Silence rang loud in the hallway, both sets of male eyes locked on her in an uncanny way that felt devouring.
“I’ll go with you.”
Raven blinked in surprise at Griffin’s offer, and the spell woven around them snapped. “We already agreed that you should remain hidden.”
The unwarranted offer only increased her suspicions. He was up to something. She scrambled to think of ways to change his mind. She hated that she had to rely on him and others for answers, not knowing if they had their own agendas.
She resisted the need to retreat.
She would not allow her ignorance to weaken her.
“I lose everything if something happens to you.”
Something in his words didn’t ring true, but she couldn’t place her finger on it.
“We’ll begin your lessons in the car.” He grabbed his leather jacket and vanished out the door before she could protest. She had a feeling she wouldn’t be able to pry him out of the car even if she tried.
She moved to follow when a large black wolf appeared on the doorstep. She stopped short, disconcerted to find such a large beast all but waiting to huff and puff her door down.
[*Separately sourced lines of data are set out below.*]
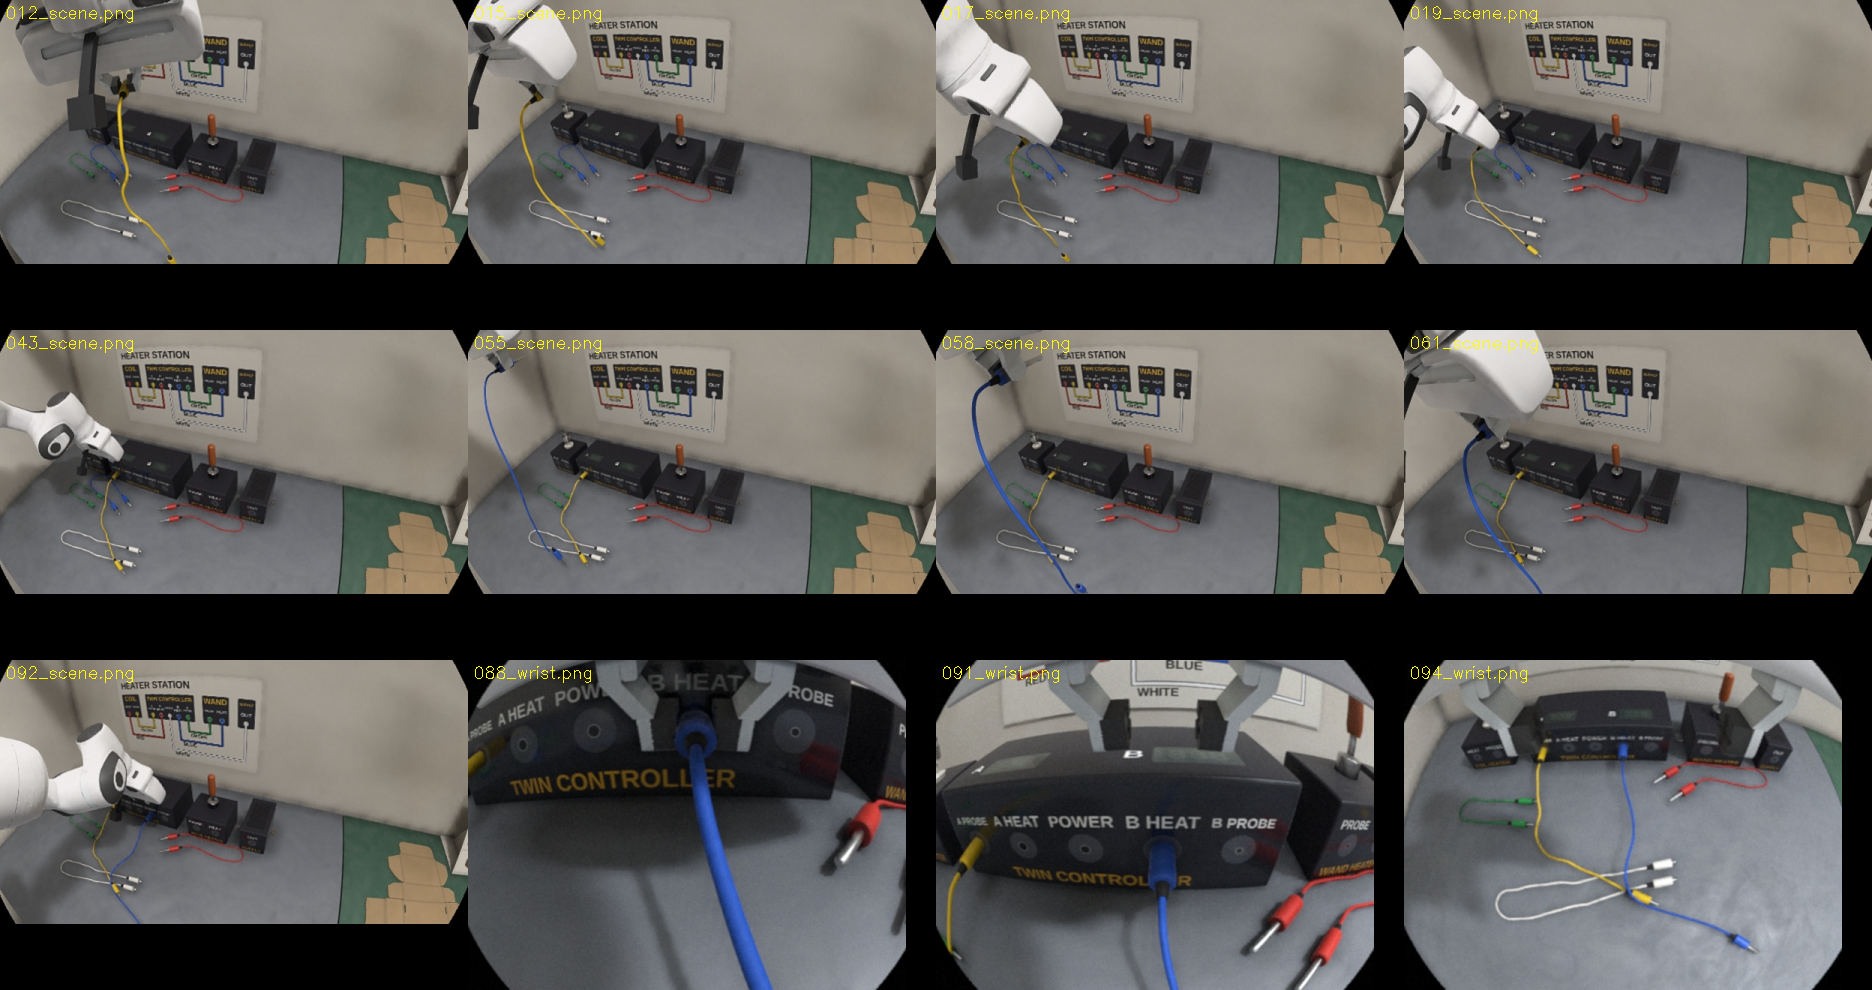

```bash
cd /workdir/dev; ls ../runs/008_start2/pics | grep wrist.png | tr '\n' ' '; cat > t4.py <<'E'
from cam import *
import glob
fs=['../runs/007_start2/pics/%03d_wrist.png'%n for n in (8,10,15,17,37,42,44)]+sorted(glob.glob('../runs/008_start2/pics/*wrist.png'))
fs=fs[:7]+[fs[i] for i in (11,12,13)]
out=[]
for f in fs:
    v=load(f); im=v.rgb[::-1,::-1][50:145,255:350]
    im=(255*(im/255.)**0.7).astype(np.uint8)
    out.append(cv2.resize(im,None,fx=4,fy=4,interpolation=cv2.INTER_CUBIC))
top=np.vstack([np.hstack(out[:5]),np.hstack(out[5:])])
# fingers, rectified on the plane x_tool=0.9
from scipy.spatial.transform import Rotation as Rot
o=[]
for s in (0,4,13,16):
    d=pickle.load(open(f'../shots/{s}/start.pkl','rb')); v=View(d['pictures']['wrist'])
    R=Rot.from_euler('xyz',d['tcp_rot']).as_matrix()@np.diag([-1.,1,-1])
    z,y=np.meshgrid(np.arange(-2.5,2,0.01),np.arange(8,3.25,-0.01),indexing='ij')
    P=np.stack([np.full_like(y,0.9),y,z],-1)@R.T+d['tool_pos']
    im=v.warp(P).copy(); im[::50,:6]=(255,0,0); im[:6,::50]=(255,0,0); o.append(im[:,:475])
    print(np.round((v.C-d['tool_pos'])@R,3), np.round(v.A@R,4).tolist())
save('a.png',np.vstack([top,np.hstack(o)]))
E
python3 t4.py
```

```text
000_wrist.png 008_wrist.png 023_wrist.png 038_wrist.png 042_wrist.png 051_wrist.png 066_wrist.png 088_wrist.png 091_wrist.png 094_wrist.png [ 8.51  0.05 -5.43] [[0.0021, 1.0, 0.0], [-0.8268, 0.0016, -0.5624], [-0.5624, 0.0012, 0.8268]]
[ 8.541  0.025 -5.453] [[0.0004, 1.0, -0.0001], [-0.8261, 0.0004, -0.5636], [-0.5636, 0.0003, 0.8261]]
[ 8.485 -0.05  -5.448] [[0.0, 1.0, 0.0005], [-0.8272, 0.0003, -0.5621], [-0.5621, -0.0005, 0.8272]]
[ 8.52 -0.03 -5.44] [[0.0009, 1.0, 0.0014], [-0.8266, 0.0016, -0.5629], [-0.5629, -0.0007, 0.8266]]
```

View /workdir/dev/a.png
Then she saw the deep green eyes of her friend in the animal’s face. The disorientation left her reeling. “Dominic?”
It had been three days since they’d spoken. She thought he’d left. Or maybe she shouldn’t be surprised. Dominic was always one to take care of those he considered his.
She reached out to sink her fingers into the massive fur encased him, and his lips pealed up to flash his fangs. “Right. Not a pet.”
He prowled inside, seemingly satisfied with her response. She glanced at Taggert and raised a brow.
Taggert shrugged as if having a wolf inside the house was an everyday occurrence, his gaze still glued to the doorway where Griffin had vanished. “Don’t trust that man. He won’t let anything happen to you, but you can’t let him get close. He has his own schemes. Now that he knows some of what you can do, he’ll be more dangerous.”